Resources 1984 – D. Headquarters Moved to Government Camp

Historic Resource Study, Crater Lake National Park, Oregon, 1984

X. Construction of Government Buildings and Landscaping in Crater Lake National Park

D. Headquarters Moved to Government Camp

In the spring of 1923 it was decided to gradually move the administrative headquarters to Government Camp, about a mile below the rim road (via the old road) and now the site of the present administrative center at the upper end of Munson Valley. Annie Spring would then serve only as an entrance station. Early in the season it had become apparent that visitors preferred accommodations with a view of the lake, so the Crater Lake Company, which ran both the lodge and the Anna Spring Camp, moved its tent-houses from the camp to the rim. A temporary shortage of water there would be remedied by installation of two more 20,000-gallon storage tanks. Also in 1923 a combination mess hall and bunkhouse, measuring twenty-two by forty feet and costing $1,500 with plumbing and hot water, was erected at Lost Creek for the convenience of early and late tourists arid two new toilets were built at the rim auto camp, plus a large septic tank.

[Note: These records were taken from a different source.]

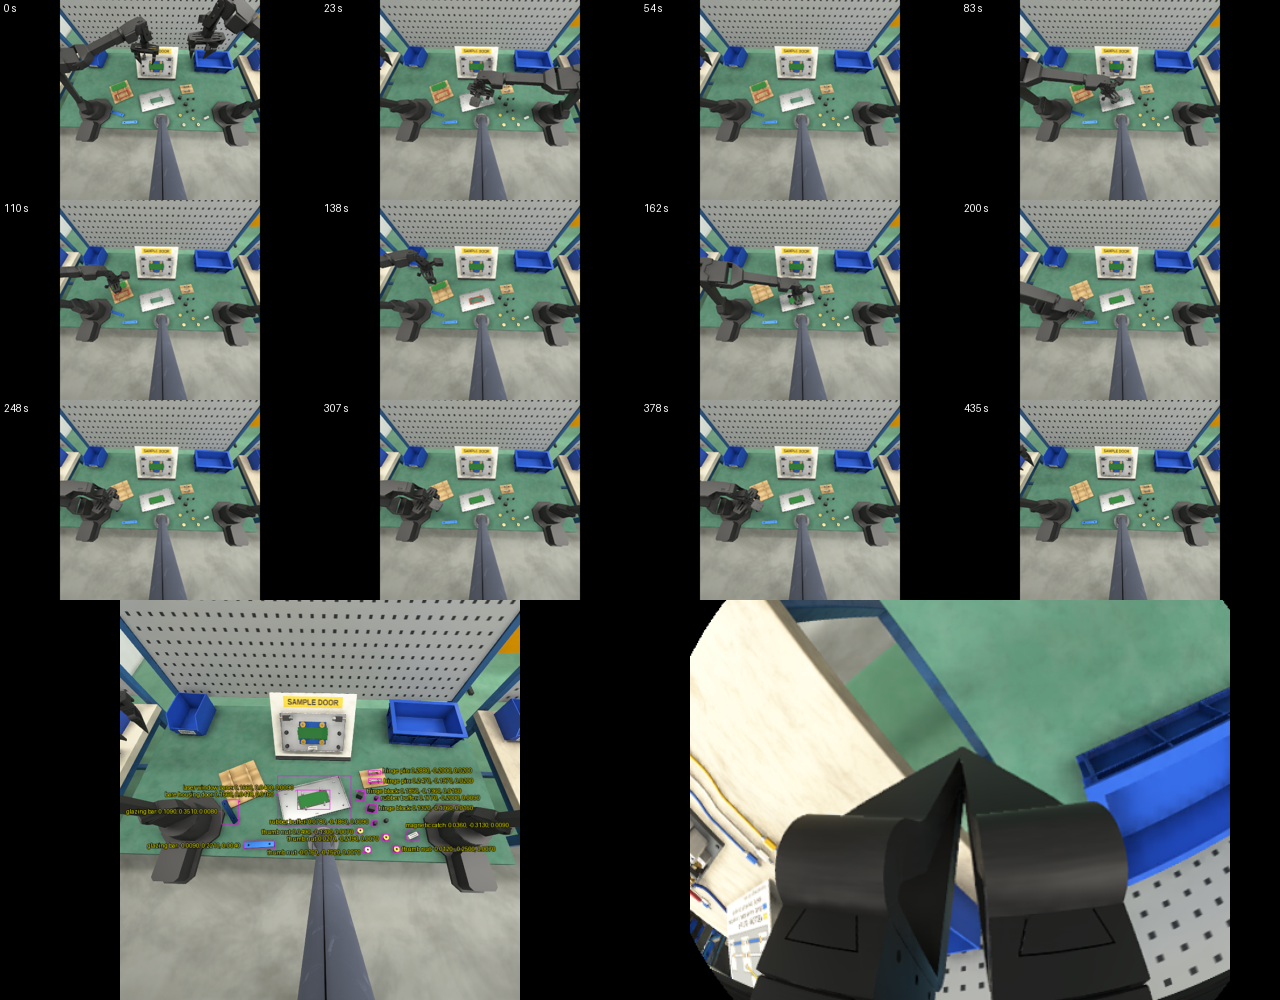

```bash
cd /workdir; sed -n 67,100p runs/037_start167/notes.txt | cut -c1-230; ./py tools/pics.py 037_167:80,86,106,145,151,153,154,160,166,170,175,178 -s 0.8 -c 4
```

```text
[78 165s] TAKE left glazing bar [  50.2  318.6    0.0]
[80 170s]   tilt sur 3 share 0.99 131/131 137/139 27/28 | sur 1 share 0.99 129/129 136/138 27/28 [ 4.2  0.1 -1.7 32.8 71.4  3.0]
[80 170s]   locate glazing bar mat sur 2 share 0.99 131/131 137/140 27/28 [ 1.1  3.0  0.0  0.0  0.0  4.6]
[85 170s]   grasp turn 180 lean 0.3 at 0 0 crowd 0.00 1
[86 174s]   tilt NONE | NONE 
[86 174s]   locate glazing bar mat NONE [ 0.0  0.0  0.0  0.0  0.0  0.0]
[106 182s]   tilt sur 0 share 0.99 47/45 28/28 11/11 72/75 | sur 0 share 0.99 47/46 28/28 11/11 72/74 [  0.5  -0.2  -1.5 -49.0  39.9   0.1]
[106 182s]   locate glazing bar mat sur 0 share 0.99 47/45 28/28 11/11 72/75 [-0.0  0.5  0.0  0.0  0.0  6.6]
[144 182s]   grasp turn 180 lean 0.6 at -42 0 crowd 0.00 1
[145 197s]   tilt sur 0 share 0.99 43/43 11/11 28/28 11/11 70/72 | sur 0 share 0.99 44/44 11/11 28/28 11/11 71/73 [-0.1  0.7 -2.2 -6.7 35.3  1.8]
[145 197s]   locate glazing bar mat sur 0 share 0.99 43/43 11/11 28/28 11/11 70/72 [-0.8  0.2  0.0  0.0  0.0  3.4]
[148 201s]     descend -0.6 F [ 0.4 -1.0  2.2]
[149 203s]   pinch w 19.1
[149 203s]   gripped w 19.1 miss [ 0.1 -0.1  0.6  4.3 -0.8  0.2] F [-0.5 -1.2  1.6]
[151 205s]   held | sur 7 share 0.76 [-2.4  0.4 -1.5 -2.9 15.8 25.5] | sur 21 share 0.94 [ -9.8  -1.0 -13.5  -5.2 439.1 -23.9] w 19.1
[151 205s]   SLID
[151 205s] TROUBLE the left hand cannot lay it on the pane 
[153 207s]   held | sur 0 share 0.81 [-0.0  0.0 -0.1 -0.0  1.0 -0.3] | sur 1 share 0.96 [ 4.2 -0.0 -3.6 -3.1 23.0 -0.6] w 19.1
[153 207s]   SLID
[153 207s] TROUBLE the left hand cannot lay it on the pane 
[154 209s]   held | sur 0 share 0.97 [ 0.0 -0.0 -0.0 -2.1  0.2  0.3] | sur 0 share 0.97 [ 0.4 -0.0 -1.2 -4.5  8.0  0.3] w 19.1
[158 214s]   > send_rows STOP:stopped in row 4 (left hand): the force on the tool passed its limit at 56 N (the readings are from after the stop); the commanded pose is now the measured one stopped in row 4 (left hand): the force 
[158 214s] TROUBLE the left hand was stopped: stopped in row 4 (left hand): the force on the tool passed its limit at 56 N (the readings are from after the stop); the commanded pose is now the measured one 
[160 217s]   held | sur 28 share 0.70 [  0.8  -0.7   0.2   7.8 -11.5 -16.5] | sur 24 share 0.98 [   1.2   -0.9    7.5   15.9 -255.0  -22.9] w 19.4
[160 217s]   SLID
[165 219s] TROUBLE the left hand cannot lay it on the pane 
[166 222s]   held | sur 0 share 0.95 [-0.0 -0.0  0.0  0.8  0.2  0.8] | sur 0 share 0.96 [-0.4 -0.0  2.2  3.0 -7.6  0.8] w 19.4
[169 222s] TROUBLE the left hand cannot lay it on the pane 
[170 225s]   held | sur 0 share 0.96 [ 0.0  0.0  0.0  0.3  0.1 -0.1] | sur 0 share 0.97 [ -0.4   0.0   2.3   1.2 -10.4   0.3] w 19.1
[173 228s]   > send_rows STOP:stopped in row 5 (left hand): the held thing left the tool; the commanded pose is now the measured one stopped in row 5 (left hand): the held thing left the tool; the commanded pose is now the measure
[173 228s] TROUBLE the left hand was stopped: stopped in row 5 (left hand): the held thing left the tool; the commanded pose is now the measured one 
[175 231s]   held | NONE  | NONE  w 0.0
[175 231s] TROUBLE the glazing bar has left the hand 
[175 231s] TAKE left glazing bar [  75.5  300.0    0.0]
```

Two toilets were built at the Annie Spring auto camp and a large barn that could easily be converted into a warehouse. A seventy-foot log boat landing was built at Wizard Island, and a new bear-proof meat house and large Latrine at Government Camp. [17]

fig30

Illustration 30. U.S. Army Corps of Engineers camp, rim road, at present headquarters site. Mess hall building. Owned by NPS, built by War Department, 1914. Kitchen and mess hall on first floor, sleeping quarters on second and third floors. Photo ca. 1917. Courtesy Klamath County Museum.

fig31

Illustration 31. Government Camp (new park headquarters), pre-1930s. Courtesy Crater Lake National Park.